I joined Hannes Snellman as a finance trainee in the summer of 2010, after which I remained as a part-time trainee to assist in projects in the autumn of 2010. Officially, I started as a lawyer after my graduation at the beginning of 2011.
What is your professional background?
During my studies, I worked in Nordea’s trade finance and derivative operations and in the KPMG transaction services team. After my graduation, I have spent my whole career in Hannes Snellman’s Finance team, excluding my secondment of five months at Pohjola Pankki (now OP Yrityspankki) at the turn of 2014-2015.
What have your last projects been like?
The work of a finance lawyer consists of projects, and the tasks vary accordingly. The tasks include drafting agreements, investigations, and project management. Overall, I do all kinds of assignments that are somehow related to debt instruments, for example in the case of mergers.

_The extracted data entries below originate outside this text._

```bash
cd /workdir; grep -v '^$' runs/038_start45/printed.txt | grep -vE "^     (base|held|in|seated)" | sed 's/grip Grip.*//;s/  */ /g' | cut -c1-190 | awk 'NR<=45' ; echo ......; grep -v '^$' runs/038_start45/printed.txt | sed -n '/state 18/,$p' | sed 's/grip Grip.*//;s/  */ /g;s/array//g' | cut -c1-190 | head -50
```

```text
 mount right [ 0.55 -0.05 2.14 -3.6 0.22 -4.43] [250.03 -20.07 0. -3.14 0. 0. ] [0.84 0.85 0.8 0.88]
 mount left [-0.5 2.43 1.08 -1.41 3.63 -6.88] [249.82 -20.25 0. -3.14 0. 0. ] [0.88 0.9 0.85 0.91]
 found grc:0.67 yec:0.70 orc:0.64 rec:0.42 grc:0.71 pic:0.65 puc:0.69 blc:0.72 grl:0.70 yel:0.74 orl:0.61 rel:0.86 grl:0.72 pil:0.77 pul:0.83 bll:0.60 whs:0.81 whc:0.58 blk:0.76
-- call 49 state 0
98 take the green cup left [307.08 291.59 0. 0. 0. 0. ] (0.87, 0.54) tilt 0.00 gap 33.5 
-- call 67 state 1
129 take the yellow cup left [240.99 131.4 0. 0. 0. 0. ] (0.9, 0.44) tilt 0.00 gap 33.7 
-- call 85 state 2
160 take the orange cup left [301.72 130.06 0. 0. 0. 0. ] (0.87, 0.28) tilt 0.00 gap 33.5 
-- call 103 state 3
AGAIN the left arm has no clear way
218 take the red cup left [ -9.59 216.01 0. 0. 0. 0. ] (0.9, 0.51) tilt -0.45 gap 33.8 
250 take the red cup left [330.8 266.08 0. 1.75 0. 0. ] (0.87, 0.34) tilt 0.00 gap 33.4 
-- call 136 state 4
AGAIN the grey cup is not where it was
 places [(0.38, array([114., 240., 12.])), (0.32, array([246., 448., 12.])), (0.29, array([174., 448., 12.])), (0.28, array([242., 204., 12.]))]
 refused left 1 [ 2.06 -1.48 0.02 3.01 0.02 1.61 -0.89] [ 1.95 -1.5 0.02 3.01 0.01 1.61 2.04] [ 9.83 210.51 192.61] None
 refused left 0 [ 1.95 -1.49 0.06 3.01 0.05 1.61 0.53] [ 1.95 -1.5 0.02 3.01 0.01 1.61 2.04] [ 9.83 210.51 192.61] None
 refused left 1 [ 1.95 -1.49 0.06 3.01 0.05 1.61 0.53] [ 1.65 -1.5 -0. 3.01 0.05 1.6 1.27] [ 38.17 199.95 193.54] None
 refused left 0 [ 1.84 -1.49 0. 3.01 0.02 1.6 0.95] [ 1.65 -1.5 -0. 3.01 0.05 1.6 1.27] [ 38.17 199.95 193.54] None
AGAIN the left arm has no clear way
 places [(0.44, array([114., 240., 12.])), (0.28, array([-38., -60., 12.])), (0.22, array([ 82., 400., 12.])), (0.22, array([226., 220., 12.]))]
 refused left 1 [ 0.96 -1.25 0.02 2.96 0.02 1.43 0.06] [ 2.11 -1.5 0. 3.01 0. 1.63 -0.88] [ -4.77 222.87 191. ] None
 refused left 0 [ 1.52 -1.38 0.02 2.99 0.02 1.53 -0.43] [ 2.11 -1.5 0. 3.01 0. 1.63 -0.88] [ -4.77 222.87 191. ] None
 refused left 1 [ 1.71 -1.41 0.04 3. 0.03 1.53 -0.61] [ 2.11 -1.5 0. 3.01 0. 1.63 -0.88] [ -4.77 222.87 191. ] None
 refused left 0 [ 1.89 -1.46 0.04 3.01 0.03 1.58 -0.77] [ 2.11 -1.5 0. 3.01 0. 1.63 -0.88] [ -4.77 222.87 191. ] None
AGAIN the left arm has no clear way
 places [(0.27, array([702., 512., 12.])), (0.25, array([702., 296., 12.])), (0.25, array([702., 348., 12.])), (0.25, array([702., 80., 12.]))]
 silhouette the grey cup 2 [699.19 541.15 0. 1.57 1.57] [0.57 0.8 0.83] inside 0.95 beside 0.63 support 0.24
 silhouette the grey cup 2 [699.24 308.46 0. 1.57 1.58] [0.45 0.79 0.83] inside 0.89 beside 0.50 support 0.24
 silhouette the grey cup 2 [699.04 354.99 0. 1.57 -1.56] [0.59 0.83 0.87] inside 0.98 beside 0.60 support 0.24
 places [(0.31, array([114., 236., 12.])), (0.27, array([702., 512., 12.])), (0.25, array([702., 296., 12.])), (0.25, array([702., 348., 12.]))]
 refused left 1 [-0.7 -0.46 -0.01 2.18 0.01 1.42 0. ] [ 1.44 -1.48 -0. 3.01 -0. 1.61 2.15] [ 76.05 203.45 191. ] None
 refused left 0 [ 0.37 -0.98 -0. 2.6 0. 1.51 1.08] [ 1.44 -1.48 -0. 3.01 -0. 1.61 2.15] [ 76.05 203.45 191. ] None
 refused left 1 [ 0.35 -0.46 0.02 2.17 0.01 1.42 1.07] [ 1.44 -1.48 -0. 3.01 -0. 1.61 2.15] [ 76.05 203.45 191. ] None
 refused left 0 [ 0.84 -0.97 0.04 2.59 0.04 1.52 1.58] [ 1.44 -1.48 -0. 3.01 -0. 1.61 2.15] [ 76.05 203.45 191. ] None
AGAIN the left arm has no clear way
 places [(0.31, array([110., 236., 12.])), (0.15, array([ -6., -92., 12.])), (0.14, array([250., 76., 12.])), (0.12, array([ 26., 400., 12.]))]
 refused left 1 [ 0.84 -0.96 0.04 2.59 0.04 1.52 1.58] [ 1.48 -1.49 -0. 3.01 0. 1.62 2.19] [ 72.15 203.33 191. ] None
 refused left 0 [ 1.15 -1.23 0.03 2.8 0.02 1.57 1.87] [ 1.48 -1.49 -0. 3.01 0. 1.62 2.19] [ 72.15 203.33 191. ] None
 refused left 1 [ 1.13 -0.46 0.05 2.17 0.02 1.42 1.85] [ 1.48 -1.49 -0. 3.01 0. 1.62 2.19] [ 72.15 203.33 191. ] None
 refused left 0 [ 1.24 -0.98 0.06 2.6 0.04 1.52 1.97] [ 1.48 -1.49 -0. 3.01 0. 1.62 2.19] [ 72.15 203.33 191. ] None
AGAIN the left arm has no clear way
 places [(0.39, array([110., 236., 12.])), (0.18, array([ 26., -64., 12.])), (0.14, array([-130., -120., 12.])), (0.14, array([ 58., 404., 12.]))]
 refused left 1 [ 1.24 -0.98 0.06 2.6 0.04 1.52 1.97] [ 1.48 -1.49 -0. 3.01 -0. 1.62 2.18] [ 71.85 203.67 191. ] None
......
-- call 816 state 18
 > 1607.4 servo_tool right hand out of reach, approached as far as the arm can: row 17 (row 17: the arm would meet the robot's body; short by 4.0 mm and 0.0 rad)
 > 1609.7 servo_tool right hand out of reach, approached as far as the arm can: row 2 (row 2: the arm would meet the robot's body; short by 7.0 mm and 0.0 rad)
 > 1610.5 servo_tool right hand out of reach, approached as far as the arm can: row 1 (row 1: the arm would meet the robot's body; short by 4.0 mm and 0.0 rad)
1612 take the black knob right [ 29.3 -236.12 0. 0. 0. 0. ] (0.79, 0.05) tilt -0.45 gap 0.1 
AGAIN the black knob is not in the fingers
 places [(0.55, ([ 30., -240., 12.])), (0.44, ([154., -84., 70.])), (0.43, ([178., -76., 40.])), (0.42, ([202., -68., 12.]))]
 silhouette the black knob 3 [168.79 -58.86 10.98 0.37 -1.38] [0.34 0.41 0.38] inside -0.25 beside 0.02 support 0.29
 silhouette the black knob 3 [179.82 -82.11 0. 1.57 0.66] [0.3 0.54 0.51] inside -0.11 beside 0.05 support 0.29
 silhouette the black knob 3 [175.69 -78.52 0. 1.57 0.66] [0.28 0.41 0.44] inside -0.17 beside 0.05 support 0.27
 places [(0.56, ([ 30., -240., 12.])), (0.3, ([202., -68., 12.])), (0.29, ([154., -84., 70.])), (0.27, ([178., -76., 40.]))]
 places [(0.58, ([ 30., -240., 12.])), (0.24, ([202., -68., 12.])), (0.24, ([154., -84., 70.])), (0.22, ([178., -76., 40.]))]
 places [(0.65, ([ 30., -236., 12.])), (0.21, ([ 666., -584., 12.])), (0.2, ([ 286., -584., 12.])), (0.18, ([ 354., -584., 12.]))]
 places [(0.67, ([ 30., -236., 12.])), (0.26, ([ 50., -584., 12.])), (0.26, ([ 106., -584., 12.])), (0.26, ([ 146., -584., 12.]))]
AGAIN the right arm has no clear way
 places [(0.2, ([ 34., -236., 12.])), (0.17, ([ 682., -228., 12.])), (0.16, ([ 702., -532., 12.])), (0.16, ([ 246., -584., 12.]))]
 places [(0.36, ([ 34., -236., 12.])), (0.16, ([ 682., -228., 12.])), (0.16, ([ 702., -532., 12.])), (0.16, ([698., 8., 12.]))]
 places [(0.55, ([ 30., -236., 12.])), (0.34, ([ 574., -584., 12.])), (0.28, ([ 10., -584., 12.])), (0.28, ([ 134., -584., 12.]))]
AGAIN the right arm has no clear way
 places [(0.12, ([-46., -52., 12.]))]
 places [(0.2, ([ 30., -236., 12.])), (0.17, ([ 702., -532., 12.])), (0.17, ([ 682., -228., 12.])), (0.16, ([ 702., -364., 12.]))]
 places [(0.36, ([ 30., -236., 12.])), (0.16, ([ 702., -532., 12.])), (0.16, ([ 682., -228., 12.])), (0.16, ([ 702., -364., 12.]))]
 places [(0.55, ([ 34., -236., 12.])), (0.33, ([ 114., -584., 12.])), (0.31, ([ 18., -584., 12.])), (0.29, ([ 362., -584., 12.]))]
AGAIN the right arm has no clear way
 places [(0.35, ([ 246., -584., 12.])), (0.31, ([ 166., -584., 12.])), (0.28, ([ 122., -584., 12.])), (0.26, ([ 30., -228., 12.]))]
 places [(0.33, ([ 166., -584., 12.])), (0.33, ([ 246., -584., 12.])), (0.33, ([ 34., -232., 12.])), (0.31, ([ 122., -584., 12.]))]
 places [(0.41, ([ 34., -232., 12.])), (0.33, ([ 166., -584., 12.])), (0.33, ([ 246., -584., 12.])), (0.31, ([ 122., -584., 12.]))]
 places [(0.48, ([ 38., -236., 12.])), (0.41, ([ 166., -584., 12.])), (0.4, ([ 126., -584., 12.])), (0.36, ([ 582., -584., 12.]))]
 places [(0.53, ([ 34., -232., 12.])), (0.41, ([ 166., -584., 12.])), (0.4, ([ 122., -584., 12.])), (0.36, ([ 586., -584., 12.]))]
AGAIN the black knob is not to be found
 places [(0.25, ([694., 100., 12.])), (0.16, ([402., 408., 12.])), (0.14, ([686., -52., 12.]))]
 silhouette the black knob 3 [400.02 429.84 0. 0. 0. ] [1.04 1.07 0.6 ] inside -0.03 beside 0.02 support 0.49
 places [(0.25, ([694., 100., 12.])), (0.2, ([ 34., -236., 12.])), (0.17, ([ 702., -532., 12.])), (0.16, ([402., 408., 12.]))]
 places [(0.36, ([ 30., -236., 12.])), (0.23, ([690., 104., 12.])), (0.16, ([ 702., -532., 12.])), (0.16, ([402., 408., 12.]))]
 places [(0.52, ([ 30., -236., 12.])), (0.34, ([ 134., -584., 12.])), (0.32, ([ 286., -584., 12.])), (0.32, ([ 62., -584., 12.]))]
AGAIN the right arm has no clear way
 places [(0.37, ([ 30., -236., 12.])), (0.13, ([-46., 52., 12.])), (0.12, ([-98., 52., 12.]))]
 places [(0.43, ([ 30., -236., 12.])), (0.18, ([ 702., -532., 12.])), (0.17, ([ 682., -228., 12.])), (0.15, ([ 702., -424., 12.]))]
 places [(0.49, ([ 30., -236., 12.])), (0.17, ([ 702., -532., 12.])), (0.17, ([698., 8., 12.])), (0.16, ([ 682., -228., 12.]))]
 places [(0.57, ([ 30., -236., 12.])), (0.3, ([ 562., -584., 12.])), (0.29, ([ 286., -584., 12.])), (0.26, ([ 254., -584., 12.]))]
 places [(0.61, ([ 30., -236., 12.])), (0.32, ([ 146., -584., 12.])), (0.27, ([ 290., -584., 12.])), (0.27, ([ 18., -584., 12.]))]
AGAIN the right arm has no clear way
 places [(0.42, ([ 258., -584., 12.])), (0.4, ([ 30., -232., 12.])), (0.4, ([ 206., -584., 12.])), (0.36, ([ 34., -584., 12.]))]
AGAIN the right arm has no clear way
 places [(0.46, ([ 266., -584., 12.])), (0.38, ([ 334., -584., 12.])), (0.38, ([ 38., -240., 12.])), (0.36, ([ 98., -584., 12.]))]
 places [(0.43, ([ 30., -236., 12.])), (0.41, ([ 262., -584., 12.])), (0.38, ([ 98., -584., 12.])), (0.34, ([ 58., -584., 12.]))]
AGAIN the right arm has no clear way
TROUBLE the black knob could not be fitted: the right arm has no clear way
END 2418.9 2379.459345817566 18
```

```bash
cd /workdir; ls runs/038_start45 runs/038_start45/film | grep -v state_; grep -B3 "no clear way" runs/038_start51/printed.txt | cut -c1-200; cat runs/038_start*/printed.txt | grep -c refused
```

Of course, there are other assignments related to contract and company law that vary from one side to the other. Recently, the assignments I have worked on have included aircraft financing, hybrid bonds, collateral and debt consolidation, and traditional bank financing.
What kind of skills are required from a good finance lawyer?
There are many skills I could list but I think what is key is having an interest towards financial law. My interest started during my studies in the production industry, and when I began my studies in law, I also decided to include studies in economics. This is also how I ended up studying my bachelor’s and master’s degrees in business administration while doing my law studies, which increased my interest towards financing. Although commercial degrees or studies are not a requirement for a good finance lawyer, they can help you to understand questions related to financial law.
How do cross-border collaboration and internationality show in your work?
Hannes Snellman has offices in Helsinki and Stockholm. I have a lot of contact with my Swedish colleagues and work with them on a regular basis. In addition to nice co-workers, the international nature of financial transactions encourages us to communicate, as most of the assignments have an international interface in practice. This also has a direct impact on working methods: most of the financial documentation, even if it only applies to Finnish parties, is in English.
What is the best part and what is the most challenging part about your work?
The best and the most challenging things about my work are practically the same thing. You have to learn new things all the time. This has kept the work interesting, and I believe that this will continue in the future.
Do you have time for any free-time activities?
Although the work can be quite hectic at times, there is also time for hobbies. On weekdays, I regularly play tennis and badminton, and the holidays I usually spend travelling.